The Taliban said on Monday they were still waiting for the Koreans to reply to their conditions over a venue.

A UN spokesman said the international body had not received any request from the Taliban to supervise or guarantee talks.

First Contact

South Korean officials meanwhile made their first contact with one of the hostages, an official in Seoul said on Monday.

"There was a telephone conversation with one hostage Saturday afternoon," said a South Korean official on condition of anonymity. The official declined to give further details, citing a potential risk to the safety of the hostages in Afghanistan.

The South Korean government is under intense domestic pressure to secure the release of the hostages, but Seoul has told the insurgents there is a limit to what it can do as it has no power to free prisoners in Afghan jails.

Afghan doctors delivered medicine for the hostages on Sunday, dropping them at a pre-arranged spot in a desert area of Qarabagh district in Ghazni province.

One of the women hostages, Lim Hyun-joo, a 32-year-old nurse, pleaded for help from UN Secretary General Ban Ki-moon, himself a South Korean.

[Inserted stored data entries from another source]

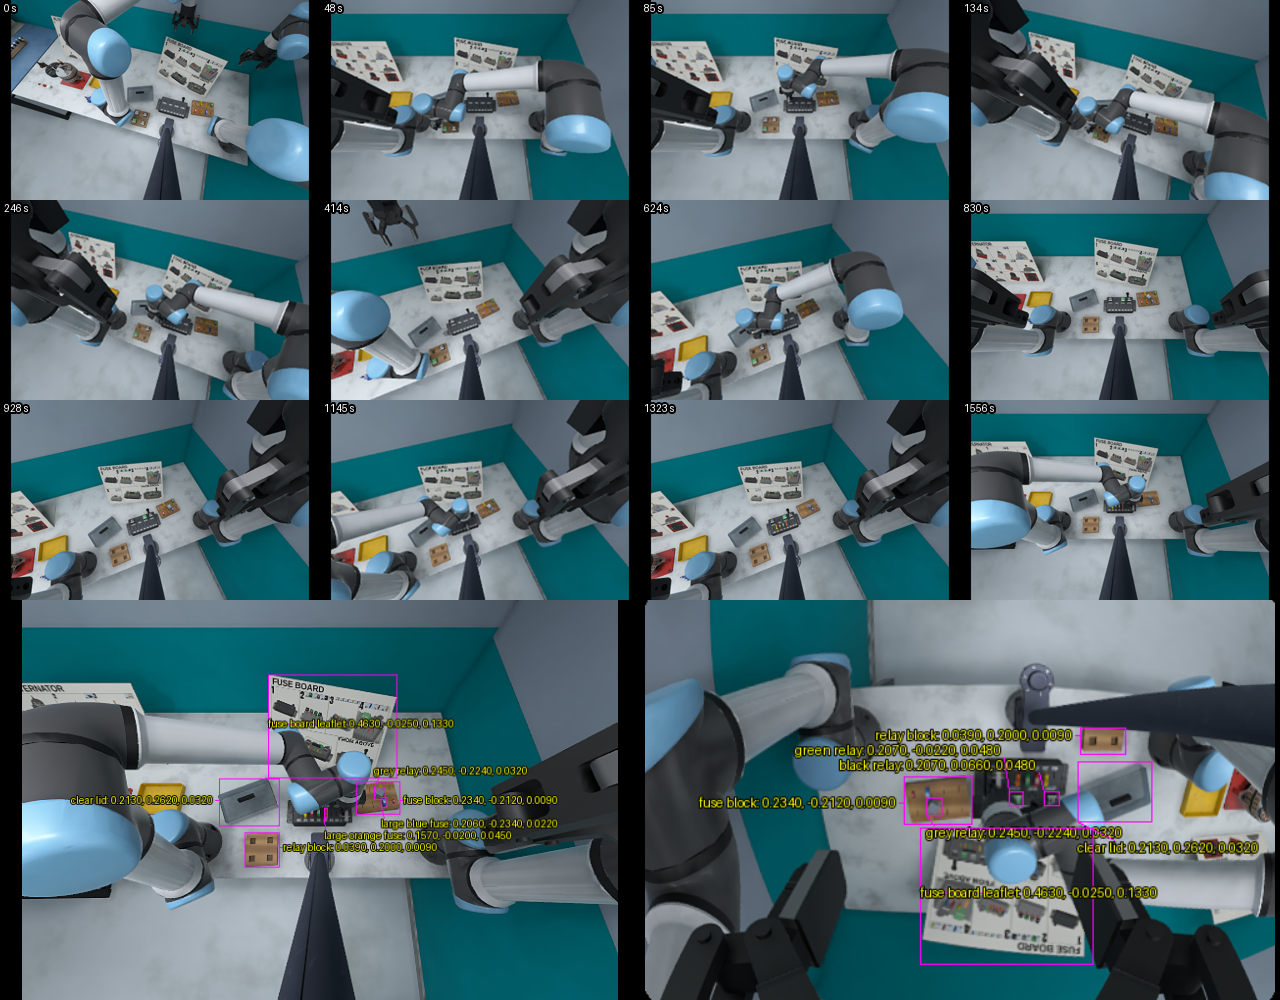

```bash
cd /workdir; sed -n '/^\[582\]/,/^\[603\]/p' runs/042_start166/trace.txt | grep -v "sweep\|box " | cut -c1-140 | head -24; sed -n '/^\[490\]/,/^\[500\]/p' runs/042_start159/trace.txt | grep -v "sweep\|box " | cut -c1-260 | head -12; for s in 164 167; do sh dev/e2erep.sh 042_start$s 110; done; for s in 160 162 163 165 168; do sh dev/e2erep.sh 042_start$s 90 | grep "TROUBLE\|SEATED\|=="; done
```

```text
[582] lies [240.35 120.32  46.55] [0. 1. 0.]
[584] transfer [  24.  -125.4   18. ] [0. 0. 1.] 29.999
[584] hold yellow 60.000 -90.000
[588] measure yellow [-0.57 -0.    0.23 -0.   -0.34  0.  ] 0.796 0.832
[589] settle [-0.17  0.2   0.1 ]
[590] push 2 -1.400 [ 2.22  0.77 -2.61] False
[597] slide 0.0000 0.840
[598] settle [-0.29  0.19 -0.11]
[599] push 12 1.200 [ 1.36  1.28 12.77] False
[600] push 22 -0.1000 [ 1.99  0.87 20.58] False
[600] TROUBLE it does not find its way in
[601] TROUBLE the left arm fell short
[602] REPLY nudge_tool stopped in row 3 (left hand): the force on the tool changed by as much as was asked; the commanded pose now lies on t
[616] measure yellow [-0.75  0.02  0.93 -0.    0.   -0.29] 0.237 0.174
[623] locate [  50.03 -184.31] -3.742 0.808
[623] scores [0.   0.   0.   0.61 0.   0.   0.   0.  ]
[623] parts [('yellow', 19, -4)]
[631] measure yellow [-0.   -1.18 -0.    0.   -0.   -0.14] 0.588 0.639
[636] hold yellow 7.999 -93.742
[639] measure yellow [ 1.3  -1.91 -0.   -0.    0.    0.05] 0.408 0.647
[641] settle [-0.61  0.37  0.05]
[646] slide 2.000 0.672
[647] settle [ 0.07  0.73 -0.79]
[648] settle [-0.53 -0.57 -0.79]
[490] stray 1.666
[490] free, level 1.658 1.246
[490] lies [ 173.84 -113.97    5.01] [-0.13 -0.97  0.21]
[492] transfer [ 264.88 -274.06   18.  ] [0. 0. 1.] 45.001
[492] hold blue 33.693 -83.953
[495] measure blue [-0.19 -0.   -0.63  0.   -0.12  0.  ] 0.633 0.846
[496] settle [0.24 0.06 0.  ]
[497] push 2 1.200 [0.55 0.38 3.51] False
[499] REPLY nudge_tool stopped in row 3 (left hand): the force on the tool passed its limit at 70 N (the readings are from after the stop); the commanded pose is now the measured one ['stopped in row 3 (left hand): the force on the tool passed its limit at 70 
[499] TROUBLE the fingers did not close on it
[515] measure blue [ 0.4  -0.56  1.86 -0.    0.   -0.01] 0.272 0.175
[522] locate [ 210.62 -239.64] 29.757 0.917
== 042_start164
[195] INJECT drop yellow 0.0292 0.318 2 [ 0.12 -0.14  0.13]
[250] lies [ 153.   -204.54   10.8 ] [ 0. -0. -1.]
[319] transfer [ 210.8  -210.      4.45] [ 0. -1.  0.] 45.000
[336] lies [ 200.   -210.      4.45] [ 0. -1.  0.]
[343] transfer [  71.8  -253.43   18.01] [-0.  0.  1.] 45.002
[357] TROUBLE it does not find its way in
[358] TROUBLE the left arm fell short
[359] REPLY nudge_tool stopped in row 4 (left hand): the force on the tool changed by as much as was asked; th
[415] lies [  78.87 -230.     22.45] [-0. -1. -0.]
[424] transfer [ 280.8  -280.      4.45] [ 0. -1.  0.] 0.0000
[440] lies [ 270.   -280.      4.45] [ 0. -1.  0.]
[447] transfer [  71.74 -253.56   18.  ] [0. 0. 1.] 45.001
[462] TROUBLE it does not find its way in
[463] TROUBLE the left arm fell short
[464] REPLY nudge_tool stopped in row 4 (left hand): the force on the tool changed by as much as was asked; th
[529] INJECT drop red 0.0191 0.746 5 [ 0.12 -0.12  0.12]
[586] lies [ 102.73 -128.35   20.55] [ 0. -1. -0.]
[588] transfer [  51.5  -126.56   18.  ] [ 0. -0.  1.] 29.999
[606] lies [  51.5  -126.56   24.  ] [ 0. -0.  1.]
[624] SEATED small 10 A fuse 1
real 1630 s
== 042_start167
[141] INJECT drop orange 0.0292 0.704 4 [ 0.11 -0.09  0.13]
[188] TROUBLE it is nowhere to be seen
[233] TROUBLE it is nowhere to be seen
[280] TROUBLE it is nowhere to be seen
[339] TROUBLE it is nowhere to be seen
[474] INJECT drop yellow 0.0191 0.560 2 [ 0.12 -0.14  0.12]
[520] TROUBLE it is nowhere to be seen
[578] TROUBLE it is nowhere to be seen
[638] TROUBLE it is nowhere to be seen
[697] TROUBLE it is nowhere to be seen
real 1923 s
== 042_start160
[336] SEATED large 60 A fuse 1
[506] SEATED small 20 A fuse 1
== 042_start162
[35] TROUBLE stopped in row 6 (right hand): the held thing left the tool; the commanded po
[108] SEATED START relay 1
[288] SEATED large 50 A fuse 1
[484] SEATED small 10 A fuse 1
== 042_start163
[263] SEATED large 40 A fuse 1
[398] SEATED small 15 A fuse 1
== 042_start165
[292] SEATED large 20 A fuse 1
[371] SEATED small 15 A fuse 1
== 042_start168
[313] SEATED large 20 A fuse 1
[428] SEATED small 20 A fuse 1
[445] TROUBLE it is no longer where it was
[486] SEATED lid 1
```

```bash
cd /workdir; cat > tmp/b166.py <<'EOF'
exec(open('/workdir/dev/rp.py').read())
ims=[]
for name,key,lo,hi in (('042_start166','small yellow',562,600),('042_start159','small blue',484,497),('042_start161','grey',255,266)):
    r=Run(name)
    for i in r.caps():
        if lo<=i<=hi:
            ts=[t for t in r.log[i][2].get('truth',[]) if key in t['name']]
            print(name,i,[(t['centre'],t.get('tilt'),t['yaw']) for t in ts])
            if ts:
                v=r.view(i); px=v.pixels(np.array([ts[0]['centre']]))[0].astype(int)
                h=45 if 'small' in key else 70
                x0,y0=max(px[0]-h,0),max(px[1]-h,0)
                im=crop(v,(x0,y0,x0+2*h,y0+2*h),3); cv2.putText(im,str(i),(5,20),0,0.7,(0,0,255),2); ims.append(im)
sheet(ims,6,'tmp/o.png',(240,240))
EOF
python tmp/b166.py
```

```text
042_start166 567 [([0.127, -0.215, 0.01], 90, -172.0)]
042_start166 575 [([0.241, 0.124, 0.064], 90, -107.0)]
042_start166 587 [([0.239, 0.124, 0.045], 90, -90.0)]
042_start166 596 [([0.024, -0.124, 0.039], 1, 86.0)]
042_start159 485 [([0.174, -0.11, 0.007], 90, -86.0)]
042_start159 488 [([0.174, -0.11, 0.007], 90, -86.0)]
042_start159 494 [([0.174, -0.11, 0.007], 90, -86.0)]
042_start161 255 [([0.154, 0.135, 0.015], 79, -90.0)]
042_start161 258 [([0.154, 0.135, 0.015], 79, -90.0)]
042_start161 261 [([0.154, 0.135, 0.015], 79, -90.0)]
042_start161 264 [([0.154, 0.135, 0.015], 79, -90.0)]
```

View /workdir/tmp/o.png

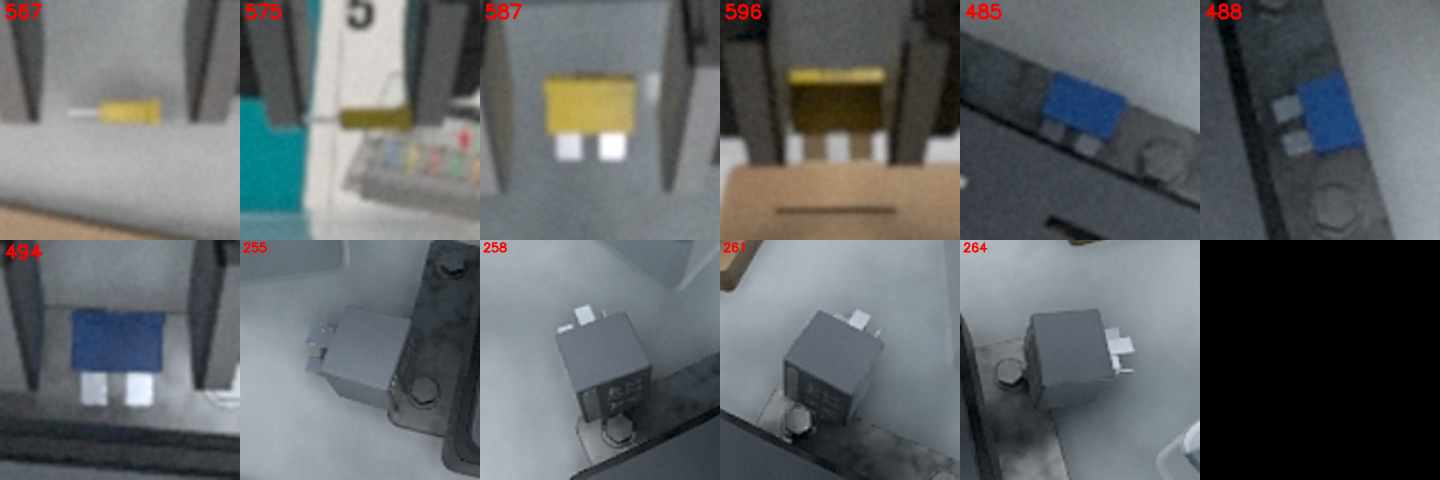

"We are innocent people. We came here to help the people, but now we are all sick ... Dear Mr General Secretary Ban Ki-moon please save us ... We don't want to die," she told Voice of America radio.

A day before the Koreans were seized, Taliban rebels in Wardak province, north of Ghazni, kidnapped two German engineers and five Afghans.

One of the Germans suffered a heart attack and was shot dead and one of the Afghans managed to escape. The rest are being held by the Taliban who are demanding Berlin withdraw its 3,000 troops from Afghanistan. Germany refused to do so.